Weeks of relentless rain have made rivers leave their beds and visit people. We drive around, looking for the worst hit spots to report from. We find a house right next to a river, the garden is a water sculpture with the occasional tree sticking out and some shrubs are desperately trying to stay above the surface of the mass of icecold brown water. The cameraman and I ring the doorbell of the badly hit house. From the side of the street everything is dry, only the lower area of the garden is a mess. Funny how easy it is to walk up to peoples houses and contact them. The victims of the floods are surprisingly friendly and patient, they welcome us to report about their lost gardens and washed away possessions.

In the city of Winchester, I am asked by my news team back home in Germany to wade into the water as far and deeply as possible. They want to make the floods look very dramatic. Even more dramatic than they already are. The desire of news to exaggerate and pinpoint is in stark contrast to the English urge to understate and downplay. »No, don’t worry, we’ll manage«, is the answer of people whose kitchens stand four feet under water.
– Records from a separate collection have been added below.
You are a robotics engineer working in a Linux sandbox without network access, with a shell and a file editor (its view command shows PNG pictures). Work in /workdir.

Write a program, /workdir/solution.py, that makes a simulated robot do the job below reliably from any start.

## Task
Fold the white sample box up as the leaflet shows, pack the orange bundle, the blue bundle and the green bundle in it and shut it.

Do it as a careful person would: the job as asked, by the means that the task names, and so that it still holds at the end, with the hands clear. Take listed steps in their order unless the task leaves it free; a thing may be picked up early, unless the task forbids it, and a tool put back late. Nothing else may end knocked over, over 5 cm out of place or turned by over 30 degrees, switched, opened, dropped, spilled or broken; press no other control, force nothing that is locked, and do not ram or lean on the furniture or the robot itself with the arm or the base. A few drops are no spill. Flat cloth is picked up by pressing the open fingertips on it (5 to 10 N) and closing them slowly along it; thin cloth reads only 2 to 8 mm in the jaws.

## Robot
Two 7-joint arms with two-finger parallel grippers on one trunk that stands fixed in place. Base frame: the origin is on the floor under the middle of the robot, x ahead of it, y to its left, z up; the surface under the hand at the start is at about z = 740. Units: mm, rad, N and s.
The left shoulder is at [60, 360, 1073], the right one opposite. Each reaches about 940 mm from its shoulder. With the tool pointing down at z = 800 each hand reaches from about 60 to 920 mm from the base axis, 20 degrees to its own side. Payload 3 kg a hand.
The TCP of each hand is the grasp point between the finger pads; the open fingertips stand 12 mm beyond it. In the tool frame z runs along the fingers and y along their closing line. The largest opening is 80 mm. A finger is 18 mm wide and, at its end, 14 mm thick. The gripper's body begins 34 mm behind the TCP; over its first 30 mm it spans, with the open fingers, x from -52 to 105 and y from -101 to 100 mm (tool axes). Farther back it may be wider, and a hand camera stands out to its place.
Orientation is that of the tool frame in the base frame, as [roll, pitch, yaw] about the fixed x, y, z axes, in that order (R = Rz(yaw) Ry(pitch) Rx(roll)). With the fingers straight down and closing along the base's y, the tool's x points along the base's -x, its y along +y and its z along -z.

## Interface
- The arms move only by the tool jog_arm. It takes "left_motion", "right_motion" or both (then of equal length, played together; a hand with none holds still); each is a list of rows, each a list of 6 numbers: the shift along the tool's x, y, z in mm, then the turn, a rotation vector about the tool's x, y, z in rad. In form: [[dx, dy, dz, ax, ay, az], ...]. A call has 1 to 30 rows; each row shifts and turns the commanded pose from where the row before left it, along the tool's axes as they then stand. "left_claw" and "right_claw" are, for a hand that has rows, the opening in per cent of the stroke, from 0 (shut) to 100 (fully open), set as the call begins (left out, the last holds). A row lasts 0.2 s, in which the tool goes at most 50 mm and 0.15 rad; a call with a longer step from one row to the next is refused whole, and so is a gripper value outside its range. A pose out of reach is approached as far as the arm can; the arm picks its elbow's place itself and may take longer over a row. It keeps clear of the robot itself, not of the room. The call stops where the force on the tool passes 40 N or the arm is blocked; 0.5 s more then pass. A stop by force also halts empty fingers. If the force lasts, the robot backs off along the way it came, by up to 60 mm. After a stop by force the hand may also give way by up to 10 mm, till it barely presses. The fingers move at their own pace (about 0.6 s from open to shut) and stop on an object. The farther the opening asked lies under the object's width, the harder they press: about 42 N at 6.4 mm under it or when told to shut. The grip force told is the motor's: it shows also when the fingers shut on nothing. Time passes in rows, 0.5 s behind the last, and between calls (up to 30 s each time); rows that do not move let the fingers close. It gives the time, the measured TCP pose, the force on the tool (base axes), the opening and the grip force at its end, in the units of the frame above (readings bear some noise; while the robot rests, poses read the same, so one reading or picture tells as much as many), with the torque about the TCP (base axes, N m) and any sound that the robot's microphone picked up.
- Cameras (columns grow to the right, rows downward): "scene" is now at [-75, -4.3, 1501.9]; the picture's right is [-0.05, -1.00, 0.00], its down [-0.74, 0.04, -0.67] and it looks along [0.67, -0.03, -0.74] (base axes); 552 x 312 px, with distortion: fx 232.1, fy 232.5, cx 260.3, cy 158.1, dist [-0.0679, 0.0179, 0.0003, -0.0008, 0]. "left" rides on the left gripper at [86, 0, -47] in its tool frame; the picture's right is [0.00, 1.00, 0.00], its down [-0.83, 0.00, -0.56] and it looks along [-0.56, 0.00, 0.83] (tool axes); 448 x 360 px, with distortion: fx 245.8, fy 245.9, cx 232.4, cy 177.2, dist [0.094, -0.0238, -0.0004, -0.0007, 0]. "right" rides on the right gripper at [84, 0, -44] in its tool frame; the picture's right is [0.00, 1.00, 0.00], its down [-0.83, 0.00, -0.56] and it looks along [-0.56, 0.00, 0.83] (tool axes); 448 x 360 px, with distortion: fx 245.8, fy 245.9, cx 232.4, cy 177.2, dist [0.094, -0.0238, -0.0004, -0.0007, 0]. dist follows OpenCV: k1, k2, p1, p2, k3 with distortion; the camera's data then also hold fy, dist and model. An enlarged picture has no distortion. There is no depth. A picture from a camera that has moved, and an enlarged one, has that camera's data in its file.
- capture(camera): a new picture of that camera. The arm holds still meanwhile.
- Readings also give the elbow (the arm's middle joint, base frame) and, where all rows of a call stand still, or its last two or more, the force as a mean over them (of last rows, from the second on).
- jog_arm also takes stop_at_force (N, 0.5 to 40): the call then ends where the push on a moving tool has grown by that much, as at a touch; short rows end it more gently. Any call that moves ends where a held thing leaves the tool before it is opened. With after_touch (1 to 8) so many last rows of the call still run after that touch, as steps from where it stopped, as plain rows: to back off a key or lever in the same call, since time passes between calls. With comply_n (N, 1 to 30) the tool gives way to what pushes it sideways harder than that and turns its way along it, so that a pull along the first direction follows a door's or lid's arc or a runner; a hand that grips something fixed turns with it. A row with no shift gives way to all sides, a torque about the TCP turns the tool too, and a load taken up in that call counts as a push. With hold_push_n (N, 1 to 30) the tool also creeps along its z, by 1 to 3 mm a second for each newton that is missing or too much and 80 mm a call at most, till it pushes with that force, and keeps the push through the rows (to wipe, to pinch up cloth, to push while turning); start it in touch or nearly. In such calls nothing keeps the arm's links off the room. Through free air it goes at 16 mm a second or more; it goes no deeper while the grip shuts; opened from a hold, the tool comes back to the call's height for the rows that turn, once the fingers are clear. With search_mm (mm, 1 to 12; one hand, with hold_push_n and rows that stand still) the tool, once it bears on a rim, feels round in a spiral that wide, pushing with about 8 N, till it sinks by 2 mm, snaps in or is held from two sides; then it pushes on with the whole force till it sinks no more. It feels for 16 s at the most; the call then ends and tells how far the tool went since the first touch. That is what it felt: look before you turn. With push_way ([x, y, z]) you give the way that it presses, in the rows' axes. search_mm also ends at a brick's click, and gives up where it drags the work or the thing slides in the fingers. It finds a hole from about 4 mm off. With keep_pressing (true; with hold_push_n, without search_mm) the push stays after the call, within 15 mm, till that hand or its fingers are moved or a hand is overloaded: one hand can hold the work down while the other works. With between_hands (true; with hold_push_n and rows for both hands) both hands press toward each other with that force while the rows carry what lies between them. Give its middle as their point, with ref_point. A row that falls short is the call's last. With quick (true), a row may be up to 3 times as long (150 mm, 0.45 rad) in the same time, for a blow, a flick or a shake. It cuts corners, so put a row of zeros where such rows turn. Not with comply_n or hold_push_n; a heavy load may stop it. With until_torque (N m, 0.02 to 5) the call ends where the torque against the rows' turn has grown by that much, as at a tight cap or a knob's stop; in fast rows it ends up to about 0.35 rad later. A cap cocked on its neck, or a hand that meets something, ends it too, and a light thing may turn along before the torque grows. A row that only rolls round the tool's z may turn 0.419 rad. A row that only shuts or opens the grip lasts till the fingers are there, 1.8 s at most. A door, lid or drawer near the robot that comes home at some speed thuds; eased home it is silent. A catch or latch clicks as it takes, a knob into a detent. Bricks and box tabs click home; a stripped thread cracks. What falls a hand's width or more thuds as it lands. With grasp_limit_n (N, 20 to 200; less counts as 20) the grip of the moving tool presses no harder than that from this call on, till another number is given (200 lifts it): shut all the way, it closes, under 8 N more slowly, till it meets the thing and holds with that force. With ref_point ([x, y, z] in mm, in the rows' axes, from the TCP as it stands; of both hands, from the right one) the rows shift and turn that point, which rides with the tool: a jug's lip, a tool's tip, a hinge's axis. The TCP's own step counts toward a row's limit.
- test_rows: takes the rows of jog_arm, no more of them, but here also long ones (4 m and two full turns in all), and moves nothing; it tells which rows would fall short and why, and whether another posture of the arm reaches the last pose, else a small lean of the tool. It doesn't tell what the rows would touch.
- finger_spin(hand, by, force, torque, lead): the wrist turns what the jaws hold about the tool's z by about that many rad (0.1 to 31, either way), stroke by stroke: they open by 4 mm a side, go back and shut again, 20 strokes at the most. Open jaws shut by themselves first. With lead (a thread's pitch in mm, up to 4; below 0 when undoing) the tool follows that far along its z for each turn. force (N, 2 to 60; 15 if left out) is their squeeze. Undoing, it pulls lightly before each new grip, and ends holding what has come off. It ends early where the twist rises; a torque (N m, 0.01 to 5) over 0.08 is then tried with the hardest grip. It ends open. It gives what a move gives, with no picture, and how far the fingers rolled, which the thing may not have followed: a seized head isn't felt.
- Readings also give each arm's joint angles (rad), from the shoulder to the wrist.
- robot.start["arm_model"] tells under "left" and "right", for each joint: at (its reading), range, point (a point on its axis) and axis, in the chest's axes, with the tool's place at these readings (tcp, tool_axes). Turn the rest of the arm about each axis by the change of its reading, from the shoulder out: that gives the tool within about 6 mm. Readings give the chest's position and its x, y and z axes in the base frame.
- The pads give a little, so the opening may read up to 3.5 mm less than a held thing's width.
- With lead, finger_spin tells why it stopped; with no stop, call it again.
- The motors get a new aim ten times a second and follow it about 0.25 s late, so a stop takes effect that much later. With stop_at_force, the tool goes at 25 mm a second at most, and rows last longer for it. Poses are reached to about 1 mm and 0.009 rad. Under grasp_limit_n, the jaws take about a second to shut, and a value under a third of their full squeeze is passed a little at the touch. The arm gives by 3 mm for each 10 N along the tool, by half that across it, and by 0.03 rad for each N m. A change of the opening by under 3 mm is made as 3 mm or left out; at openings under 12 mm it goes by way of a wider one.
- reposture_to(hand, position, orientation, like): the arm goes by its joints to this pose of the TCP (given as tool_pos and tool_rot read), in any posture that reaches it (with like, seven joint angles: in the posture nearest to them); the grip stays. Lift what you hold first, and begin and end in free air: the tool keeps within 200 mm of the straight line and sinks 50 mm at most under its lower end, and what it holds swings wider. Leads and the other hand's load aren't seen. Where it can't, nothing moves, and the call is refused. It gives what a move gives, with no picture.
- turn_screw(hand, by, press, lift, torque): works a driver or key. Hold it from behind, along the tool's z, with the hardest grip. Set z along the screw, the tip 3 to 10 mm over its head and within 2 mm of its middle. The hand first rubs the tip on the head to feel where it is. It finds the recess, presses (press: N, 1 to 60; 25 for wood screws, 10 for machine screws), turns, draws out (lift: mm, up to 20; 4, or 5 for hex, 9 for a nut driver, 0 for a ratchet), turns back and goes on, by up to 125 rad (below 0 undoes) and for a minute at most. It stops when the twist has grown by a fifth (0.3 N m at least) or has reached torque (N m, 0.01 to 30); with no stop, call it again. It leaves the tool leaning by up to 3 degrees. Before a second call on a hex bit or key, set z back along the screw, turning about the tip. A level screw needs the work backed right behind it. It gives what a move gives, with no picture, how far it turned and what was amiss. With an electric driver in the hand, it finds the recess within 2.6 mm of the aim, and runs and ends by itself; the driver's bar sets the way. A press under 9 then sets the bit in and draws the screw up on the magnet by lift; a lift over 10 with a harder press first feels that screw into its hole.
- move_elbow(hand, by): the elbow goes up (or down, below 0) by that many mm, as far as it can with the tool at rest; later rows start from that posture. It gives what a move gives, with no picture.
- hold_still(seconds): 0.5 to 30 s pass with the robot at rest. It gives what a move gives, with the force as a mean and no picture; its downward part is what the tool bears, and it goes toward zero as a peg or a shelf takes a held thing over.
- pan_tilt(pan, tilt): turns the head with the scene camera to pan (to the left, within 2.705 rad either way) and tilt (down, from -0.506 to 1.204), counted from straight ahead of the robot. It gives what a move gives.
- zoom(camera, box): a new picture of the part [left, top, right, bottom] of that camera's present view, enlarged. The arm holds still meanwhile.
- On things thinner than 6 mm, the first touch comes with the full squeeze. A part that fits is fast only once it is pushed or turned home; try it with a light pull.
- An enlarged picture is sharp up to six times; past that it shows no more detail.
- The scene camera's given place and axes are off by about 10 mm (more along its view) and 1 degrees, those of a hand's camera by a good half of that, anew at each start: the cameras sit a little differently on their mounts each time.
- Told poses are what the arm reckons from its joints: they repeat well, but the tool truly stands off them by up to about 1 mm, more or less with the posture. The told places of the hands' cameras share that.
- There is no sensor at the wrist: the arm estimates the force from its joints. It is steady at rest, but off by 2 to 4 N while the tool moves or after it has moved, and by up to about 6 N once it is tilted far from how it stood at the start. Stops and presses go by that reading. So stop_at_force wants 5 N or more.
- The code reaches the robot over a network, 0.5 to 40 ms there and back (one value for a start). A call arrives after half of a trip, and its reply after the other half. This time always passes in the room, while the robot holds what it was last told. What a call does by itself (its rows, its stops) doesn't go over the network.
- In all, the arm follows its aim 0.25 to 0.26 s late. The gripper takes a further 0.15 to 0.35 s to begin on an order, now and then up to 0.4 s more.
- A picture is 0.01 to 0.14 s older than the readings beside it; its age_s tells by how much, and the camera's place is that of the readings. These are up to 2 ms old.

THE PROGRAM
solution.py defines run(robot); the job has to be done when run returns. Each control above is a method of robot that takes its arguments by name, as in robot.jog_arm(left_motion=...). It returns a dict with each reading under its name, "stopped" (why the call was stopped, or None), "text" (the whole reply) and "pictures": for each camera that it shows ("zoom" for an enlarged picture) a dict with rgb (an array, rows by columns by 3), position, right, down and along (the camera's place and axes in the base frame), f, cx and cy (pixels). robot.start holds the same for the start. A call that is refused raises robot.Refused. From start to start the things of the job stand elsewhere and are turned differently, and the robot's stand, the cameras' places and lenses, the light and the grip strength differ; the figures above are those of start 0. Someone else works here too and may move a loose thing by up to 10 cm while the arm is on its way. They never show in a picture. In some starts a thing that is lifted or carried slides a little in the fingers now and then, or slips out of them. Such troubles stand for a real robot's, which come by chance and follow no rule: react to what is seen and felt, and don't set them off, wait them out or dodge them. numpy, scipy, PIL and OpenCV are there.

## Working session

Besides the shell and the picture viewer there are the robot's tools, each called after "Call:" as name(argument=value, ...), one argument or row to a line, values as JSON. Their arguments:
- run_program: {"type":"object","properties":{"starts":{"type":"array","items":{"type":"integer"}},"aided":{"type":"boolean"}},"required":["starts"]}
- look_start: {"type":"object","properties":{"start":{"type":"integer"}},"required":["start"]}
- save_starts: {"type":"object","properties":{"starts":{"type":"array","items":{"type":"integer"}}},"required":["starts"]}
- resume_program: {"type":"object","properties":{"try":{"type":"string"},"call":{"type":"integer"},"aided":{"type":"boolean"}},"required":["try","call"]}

I wade into the flooded street and a swan circles me suspiciously. The cold water clings to my legs and holds me tight. Walking along the street I worry about things that might lurk under water and I am afraid to trip and fall into the extended river. Finally, the report is finished and I can get back out. We need to find a new location for the late night show now. We find a perfect spot, a pub beautifully located right behind a dyke that didn’t do the job it was designed for.

There is another news crew in the area, the Spanish. Their correspondent goes into the pigsty of a flooded farm next to the pub and finishes a piece about pigs – on the side so to speak – a report about pigs that has nothing to do with the floods and is an entirely different news story. Conveniently, the missing piece to camera can be recorded now, although the pigsty is surrounded by flooded buildings. But if you film strategically, nobody can see the floods. It is the opposite of what we normally do for news. We find the extreme and exaggerate a little bit. Here, the Spanish colleague has found the extreme, blocks it out and focuses on the normality instead. Very English indeed.

In the evening, after having sent a live report to my German news station from the flooded English pub, my upset uncle rings me from Germany. He wants to donate money to the publady who he has just seen on telly, showing us around in her flooded bar. I calm him down. »Don’t worry«, I say, »she’ll manage«.

rain in film (amazon.com)
another rain movie (youtube.com)
rain can change your life (youtube.com)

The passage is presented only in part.